Но стоило замереть последним аккордам, как Тамара поняла: она совершенно не знает, что ей нарисовать. Какие-то образы в голову ей, конечно, приходили: она видела девушку в бальном платье, мраморный пол и зеркала, людей в карнавальных масках. Но вдруг все решат, что это глупо? К тому же у нее просто не получится нарисовать то, что ей представляется в голове, и вместо эффектного и романтичного «ожидания» получится унылая «реальность» с «кривыми уродцами», как назвал их вчера Самбуров.
– Так. Я вижу, вы немного зависли, – хихикнула Вероника. И Тамара увидела, что не только она в нерешительности смотрит на чистый лист. – Давайте постараемся не думать о том, как воспримут ваш рисунок другие. Просто рисуйте. Для себя. Даже мне, если хотите, можете не показывать. Ни о чем не думайте. Выпустите на бумагу то, что у вас внутри. И знаете… Что, если мы немного передвинем парты, чтобы никто ни к кому не подглядывал и вы чувствовали себя свободно?
Через пару минут возни, скрипа и шуршания парты поставили широким кругом – так, что сунуть нос в чужой альбом и правда было невозможно. Тамара покрутила в пальцах простой карандаш. Выпустить на бумагу то, что у нее внутри… Звучит немного пафосно и бредово, но обижать Веронику не хотелось. К тому же чем быстрее она закончит рисунок, тем быстрее сможет позвонить домой. И уехать отсюда.
Тамара глубоко вздохнула и коснулась альбомного листа кончиком карандаша. Рука неподвижно повисла в воздухе, а потом заплясала над бумагой все быстрее и быстрее. В голове звучала и звучала музыка. Мысли поблекли, ушли на задний план. Контуры, линии, штрихи… Сквозь их какофонию проступили женская фигура, кроны деревьев, зеркальная гладь озера, птичьи крылья в облаках, две пустые глазницы…

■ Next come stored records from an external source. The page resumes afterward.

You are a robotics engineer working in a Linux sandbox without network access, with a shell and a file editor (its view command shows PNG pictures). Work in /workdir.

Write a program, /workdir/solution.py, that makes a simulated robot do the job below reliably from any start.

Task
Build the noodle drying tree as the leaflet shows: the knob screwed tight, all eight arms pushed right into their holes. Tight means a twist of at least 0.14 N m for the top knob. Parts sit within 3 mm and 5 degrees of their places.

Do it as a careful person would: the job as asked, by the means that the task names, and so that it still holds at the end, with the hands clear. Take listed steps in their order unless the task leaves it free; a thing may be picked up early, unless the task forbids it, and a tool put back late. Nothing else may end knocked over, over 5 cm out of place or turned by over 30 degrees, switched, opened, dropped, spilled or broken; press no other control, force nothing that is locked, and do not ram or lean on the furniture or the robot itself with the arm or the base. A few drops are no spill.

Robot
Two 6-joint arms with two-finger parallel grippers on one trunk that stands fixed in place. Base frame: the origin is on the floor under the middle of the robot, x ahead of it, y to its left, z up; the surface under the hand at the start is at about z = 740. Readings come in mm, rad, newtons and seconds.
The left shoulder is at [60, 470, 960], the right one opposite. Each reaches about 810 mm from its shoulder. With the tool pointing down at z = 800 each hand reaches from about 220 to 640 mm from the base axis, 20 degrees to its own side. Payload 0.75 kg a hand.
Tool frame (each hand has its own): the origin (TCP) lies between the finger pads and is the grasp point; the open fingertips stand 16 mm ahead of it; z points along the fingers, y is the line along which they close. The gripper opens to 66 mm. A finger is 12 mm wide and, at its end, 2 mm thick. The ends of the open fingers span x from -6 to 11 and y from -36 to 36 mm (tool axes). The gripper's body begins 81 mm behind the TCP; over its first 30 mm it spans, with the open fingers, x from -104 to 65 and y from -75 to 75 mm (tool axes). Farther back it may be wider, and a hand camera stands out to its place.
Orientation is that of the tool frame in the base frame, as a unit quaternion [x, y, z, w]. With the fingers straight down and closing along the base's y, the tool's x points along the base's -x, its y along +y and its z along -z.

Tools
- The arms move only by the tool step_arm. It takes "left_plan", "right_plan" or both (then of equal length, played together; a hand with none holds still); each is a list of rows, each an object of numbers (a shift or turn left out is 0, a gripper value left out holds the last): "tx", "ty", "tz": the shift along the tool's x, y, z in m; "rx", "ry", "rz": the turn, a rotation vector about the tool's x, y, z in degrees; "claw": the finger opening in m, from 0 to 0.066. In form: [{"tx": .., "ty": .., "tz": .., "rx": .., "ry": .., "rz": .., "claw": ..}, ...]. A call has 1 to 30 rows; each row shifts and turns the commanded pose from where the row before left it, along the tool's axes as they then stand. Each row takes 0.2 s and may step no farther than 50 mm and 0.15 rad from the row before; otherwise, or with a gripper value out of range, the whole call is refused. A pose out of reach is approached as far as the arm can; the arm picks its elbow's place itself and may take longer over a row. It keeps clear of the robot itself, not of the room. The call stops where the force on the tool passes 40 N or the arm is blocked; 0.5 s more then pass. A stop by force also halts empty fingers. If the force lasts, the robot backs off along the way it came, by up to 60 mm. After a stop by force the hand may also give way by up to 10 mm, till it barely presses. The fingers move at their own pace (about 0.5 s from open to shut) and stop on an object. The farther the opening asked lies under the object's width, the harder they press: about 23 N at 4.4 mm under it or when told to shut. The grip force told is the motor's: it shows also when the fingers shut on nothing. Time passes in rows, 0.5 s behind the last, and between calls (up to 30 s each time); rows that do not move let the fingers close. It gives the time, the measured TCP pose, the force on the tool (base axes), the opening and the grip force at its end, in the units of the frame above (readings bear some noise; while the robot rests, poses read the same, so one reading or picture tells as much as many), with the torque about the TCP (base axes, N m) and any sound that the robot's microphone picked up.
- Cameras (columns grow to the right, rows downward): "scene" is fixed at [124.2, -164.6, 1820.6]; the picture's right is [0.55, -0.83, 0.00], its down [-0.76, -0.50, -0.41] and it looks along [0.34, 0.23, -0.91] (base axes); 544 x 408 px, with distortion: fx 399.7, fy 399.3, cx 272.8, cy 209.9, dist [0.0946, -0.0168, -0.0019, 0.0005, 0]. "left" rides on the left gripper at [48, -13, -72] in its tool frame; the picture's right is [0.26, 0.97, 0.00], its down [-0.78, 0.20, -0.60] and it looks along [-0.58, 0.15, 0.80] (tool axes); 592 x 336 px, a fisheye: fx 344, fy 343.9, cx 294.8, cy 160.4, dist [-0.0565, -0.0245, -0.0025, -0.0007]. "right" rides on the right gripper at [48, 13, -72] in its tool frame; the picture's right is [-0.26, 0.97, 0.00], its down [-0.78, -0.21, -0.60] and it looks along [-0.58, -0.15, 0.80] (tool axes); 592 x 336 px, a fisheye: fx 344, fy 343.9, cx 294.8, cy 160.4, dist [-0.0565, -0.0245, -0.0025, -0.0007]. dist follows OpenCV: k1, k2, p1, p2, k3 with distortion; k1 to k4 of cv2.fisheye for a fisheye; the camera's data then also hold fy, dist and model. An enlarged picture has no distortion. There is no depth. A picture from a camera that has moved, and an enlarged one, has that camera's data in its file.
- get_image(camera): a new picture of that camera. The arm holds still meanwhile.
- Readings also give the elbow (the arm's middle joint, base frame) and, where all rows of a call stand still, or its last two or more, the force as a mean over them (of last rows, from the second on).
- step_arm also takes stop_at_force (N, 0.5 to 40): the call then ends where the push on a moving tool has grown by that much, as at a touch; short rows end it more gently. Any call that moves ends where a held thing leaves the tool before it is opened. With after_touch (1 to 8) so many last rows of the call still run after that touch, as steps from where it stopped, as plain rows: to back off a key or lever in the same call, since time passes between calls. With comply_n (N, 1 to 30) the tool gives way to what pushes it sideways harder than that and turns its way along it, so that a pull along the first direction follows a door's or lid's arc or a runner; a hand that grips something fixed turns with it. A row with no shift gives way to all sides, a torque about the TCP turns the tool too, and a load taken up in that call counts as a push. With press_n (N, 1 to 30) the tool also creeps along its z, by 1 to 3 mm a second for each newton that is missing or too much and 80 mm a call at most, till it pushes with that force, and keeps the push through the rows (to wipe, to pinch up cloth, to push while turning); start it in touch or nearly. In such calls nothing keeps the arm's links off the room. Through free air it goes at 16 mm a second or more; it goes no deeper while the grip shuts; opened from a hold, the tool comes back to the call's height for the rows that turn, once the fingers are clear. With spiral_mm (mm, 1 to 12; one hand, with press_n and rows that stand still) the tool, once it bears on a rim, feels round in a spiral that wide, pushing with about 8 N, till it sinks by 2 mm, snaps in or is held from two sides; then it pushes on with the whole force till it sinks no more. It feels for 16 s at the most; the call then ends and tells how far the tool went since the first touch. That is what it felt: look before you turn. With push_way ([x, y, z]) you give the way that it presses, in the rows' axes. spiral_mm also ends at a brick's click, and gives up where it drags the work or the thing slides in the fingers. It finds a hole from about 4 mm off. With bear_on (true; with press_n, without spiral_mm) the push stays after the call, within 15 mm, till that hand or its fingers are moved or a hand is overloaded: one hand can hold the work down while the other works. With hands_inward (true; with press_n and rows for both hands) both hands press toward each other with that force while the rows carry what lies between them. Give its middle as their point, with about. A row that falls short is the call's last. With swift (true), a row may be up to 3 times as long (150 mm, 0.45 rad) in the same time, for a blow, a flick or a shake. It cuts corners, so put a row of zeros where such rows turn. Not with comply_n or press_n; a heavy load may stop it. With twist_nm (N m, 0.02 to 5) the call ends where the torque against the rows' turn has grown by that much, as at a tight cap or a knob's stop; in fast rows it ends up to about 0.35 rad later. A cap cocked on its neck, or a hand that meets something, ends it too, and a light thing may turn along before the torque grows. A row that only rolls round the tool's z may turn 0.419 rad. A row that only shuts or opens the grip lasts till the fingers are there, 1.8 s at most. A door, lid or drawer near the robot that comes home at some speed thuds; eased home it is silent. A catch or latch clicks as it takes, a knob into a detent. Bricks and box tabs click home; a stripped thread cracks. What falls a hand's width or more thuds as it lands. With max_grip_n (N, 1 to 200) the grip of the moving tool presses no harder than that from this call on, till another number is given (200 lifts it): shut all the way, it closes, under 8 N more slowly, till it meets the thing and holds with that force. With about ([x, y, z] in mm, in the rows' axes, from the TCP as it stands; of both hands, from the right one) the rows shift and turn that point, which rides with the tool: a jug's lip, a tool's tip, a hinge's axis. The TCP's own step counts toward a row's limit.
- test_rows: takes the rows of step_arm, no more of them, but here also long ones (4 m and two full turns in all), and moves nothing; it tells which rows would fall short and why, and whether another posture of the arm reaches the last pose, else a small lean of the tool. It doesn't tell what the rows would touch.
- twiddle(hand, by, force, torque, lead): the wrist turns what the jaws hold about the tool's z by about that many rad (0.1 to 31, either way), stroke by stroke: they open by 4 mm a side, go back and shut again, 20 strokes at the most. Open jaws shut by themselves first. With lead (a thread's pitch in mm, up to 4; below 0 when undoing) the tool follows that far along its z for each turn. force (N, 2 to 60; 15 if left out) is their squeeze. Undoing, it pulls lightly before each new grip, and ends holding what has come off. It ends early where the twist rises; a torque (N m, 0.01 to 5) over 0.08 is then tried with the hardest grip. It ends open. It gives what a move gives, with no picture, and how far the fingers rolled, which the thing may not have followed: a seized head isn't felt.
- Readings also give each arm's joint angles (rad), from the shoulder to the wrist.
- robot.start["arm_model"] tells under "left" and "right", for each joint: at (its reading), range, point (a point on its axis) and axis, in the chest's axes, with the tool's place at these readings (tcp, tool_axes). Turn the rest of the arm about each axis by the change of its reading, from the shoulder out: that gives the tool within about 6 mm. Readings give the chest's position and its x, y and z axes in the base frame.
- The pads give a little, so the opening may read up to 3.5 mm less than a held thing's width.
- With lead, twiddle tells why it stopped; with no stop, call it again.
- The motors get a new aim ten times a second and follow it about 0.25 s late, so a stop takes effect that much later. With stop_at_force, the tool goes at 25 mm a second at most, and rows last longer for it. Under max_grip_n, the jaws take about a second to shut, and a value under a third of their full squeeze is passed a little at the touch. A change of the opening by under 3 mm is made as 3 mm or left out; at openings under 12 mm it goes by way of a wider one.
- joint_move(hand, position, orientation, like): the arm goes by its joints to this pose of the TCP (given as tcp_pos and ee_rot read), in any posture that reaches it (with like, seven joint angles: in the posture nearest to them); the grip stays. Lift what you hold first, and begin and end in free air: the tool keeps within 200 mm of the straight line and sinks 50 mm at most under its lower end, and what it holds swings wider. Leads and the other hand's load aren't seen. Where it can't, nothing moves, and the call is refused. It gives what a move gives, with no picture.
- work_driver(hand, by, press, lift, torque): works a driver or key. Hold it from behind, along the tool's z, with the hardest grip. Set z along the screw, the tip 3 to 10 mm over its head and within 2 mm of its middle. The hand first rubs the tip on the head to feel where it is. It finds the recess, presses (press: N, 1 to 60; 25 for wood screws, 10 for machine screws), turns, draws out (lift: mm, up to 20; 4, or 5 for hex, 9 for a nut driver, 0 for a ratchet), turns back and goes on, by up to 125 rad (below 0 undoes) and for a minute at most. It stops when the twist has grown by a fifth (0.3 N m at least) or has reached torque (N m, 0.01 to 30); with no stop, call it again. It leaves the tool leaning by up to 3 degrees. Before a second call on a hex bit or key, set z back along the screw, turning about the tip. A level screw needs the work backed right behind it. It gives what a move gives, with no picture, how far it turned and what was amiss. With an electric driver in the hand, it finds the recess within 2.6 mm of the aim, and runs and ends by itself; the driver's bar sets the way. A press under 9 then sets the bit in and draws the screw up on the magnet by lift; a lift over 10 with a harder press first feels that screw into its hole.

– Тамара! Это же потрясающе!
Звонкий голос Вероники вывел ее из транса. Тамара вздрогнула, уронила карандаш. Он прокатился по полу, и она наклонилась, чтобы поднять его.
– Ты прости, что я подглядела… Я обещала так не делать, но… Это же и правда невероятно! Почему ты не говорила, что рисуешь?
Тамара вынырнула из-под стола с карандашом в руках и поняла, что вокруг собрались все четверо ее одноклассников и Вероника Сергеевна. Все еще не понимая, что происходит, она посмотрела в собственный альбом и на пару мгновений забыла, как дышать.
Вместо кривоватых фигурок с нарушенными пропорциями, которые она рисовала обычно, там была высокая, стройная, безупречно красивая девушка в роскошном длинном платье с открытыми плечами. Она самозабвенно танцевала на берегу озера, подол ее одежды трепетал на ветру, вокруг поднимался вихрь опавших листьев. В этом рисунке все было в движении – двигались тонкие белые руки, длинные вьющиеся волосы, хрупкие и обнаженные ветви деревьев. Двигалась каждая черточка, каждый штрих, словно всю картинку сплел ветер, словно она была миражом, который вот-вот рассеется.
– Я правда в восторге. И от твоего стиля, и от техники, и от того, как точно ты передала суть Пляски смерти. Знаешь, почему она так называется?
Только тут Тамара, завороженная, опустила взгляд чуть ниже и посмотрела на отражение в нарисованном озере. На берегу танцевала полная жизни девушка, а вода показывала что-то совсем другое. Иссохшее, едва не разваливающееся на части тело. Мертвое. Пустые черные глазницы, глубокие тени под выступающими скулами, кривая безгубая усмешка. Разлагающийся, но все еще живой труп в наброшенном на плечи длинном черном плаще. Ткань порвана, истрепана ветром, стелется лохмотьями по голой земле. В небе кружит стая ворон, роняя черные перья.
– В Средние века были популярны гравюры с таким названием, – продолжала Вероника. – На них изображали танцующих скелетов. Так художники хотели показать, что жизнь человека тщетна, бессмысленна и даже нелепа: мы все просто танцуем со смертью, она всегда рядом. Наша жизнь такая короткая, что мы, можно сказать, почти мертвы с самого рождения… Так что ты попала в точку. Вышло… завораживающе. Согласны?